龍威鏢局後院,和前院相比,就要小上了一分。
不過後院中環境清幽,有一方小小的蓮花池,讓丁牧感受到了一股雅致韻味。
劉遠山此時已經坐在了蓮花池旁的一座涼亭中,涼亭中此時隻有三個人,這三個人中,劉遠山和肖勝二人丁牧都認識,隻是有一名氣度優雅,風韻猶存的中年婦人丁牧卻有些陌生。
跟在丁牧身邊的劉婷適時的對丁牧悄聲說道:“那名婦人是我娘,怎麼樣,漂亮吧!”
丁牧把這句話聽在了心中,卻並不說話,徑直的向著那座涼亭走去。
看見丁牧和劉婷兩人一起走過來,肖勝眼中閃過一抹陰冷。
原本他還心中興奮,以為自己的師傅和師娘叫自己到後院中,是為了宣布他和劉婷的婚約。
可當他看見丁牧也到了後院中的時候,臉色就立即陰沉了下來,他心中花花腸子很多,隻是一想,就想到了一種可能。
那種可能讓他心中的殺意無限膨脹開來,望著丁牧和劉婷的雙眼之中竟然都有些微微泛紅。
不過他的城府在經曆了南詔國東炎城一事後就有了很大的變化,饒是心中殺意澎湃,還是被他強壓在了心底。
“總鏢頭,夫人!”出於禮貌,丁牧謙恭的行禮叫道。
劉遠山點了點頭,倒是那名婦人表現的很熱情,她起身拉著丁牧的手,上下打量了一番就讓丁牧坐了下來,“孩子,你就是遠山口中常常提到的丁牧吧!果然是一表人才,我聽遠山誇你,耳朵都快聽出繭子來了。
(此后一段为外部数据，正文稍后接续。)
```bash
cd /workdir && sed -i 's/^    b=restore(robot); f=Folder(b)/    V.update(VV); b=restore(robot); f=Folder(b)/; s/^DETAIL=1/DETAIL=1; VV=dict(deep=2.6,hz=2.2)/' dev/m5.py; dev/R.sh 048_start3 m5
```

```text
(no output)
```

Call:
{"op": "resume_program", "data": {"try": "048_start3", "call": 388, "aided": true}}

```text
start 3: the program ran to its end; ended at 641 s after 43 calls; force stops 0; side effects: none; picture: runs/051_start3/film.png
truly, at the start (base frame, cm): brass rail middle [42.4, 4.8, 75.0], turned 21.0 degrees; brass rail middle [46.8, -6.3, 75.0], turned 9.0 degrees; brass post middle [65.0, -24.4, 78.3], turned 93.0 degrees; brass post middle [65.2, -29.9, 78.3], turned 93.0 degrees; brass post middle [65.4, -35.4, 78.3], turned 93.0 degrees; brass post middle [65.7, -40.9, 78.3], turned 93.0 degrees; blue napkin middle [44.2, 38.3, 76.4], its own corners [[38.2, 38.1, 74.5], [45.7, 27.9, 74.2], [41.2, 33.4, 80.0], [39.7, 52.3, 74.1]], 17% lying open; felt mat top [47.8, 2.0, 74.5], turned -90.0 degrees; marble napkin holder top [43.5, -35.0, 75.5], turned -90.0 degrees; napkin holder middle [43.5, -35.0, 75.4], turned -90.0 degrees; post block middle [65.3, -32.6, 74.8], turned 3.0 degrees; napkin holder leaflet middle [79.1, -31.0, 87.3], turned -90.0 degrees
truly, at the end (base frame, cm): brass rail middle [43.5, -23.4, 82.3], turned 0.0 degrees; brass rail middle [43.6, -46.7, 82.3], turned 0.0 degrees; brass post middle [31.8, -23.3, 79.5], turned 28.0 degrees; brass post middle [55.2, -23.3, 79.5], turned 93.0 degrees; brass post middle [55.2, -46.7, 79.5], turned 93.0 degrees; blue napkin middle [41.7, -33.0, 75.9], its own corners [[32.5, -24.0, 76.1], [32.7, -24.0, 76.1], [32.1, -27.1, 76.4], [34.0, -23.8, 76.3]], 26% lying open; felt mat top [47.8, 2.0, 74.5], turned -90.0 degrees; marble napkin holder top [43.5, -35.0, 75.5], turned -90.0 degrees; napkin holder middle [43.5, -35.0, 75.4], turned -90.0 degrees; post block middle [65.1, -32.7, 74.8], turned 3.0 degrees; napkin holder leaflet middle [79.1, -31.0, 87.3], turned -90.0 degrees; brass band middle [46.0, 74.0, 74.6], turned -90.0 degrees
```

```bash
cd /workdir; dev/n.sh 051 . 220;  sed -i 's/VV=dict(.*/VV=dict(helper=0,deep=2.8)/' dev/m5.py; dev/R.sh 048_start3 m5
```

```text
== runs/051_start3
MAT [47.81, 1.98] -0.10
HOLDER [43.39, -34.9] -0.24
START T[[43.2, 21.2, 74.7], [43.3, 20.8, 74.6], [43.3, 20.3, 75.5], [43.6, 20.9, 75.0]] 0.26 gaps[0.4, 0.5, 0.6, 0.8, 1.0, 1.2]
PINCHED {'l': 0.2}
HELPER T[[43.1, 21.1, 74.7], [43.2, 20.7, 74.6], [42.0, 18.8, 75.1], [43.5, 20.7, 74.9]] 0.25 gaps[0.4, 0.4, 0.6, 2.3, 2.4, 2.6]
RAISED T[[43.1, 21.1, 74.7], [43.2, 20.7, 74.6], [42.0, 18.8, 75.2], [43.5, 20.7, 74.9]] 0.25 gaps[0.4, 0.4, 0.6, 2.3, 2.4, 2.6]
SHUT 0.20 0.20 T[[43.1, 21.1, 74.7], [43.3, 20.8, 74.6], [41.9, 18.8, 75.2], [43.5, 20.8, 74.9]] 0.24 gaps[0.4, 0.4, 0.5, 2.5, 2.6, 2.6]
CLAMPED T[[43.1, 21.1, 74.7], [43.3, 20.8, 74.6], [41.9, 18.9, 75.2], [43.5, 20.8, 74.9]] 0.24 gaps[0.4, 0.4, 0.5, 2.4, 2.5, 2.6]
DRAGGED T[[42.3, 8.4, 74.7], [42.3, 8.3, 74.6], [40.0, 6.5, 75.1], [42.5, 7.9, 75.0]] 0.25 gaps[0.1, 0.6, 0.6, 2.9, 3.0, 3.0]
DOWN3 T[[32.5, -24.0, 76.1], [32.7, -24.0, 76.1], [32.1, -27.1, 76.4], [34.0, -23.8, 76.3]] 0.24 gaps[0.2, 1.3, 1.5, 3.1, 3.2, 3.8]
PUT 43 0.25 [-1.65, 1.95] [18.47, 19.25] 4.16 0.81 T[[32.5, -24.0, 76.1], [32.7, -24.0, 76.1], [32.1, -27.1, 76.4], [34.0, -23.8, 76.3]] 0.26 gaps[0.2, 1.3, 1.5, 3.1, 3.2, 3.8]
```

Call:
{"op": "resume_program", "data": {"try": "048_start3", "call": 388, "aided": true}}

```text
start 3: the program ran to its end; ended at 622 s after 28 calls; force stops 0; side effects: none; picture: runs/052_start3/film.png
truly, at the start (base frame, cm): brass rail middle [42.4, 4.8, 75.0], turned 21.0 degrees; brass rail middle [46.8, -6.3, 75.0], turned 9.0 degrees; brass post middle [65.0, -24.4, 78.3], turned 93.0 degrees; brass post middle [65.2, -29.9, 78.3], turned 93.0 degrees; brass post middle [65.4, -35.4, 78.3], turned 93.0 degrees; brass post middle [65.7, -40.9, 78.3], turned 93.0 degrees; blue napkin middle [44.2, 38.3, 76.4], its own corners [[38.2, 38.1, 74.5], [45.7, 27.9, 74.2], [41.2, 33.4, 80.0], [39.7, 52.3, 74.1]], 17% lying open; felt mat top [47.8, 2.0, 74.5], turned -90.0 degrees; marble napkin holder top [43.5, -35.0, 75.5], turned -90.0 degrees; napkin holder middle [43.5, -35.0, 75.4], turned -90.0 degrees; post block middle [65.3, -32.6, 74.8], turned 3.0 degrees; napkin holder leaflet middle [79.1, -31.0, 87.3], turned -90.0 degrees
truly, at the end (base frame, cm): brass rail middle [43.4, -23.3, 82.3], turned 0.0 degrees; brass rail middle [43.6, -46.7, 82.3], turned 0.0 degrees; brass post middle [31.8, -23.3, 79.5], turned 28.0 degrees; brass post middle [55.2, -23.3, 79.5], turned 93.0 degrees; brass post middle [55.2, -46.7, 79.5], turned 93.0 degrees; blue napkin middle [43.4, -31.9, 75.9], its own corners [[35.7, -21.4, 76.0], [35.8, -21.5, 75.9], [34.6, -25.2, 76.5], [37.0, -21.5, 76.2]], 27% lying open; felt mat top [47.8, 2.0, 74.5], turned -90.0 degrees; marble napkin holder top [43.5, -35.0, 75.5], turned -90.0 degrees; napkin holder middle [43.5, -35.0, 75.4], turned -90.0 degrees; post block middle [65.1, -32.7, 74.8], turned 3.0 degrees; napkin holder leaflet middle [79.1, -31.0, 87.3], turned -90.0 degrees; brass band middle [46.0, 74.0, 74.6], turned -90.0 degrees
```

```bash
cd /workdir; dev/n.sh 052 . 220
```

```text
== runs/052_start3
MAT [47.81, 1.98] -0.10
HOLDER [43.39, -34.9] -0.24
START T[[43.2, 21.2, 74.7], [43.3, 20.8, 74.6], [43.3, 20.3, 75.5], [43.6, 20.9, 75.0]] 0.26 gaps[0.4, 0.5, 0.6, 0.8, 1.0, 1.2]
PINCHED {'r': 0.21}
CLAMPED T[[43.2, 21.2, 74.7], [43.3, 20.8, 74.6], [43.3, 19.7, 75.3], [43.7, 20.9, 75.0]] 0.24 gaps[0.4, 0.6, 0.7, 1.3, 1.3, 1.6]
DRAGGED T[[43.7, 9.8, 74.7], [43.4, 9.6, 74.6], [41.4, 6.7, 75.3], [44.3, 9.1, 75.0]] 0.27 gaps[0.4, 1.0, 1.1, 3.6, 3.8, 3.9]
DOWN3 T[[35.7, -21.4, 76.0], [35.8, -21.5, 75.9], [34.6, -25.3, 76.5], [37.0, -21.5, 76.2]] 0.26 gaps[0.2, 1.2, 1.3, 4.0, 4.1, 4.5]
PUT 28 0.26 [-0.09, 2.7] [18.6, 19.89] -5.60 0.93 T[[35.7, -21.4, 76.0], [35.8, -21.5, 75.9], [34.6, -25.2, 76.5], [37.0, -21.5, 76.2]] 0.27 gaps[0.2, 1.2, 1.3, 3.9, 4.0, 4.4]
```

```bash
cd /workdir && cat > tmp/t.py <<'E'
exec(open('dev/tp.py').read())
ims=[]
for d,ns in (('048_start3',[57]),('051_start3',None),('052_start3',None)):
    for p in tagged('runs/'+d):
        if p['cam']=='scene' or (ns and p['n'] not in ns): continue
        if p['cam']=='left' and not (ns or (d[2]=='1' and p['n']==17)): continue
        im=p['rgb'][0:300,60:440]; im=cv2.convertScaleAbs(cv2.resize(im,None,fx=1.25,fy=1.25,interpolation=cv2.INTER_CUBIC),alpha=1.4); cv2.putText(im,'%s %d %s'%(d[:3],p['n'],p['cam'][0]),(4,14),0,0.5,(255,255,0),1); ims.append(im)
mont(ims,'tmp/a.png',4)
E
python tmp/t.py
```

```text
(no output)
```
”
婦人的話讓肖勝心中的殺機更甚。
丁牧憨厚的撓了撓腦袋,臉上神色靦腆,“夫人,您可別這樣誇我,我就是一個粗人,和肖兄相比,差的可太遠了。”
婦人表現出來的熱絡讓丁牧心中生起的那種不好預感越來越強烈,他隻想逃離此地,不願意多待一刻。
因此,他當即對著劉遠山拱了拱手,“總鏢頭,我突然想起來自己還有些事情沒做,若是沒事的話,我這就告辭了!”
“丁牧!”劉遠山尚未說話,劉婷就大叫出聲。
丁牧低著頭,不加理會。
劉遠山搖了搖頭,有些無奈。
不過他想到自己女兒的性情,又看了看明顯想要逃走的丁牧,心中的想法反而堅定了下來。
他對著丁牧和藹一笑,“丁牧,今天叫你到後院來其實是有一件事情想要宣布,這件事不僅和婷兒有關,還和你有關,我們必須征詢你的意見。”
心頭跳動,丁牧望著劉遠山。
“我家婷兒喜歡你喜歡的緊,因此,我想了一下,婷兒年紀也不小了,而丁牧你也要不了幾年就到而立之年,因此就想將婷兒許配給你!”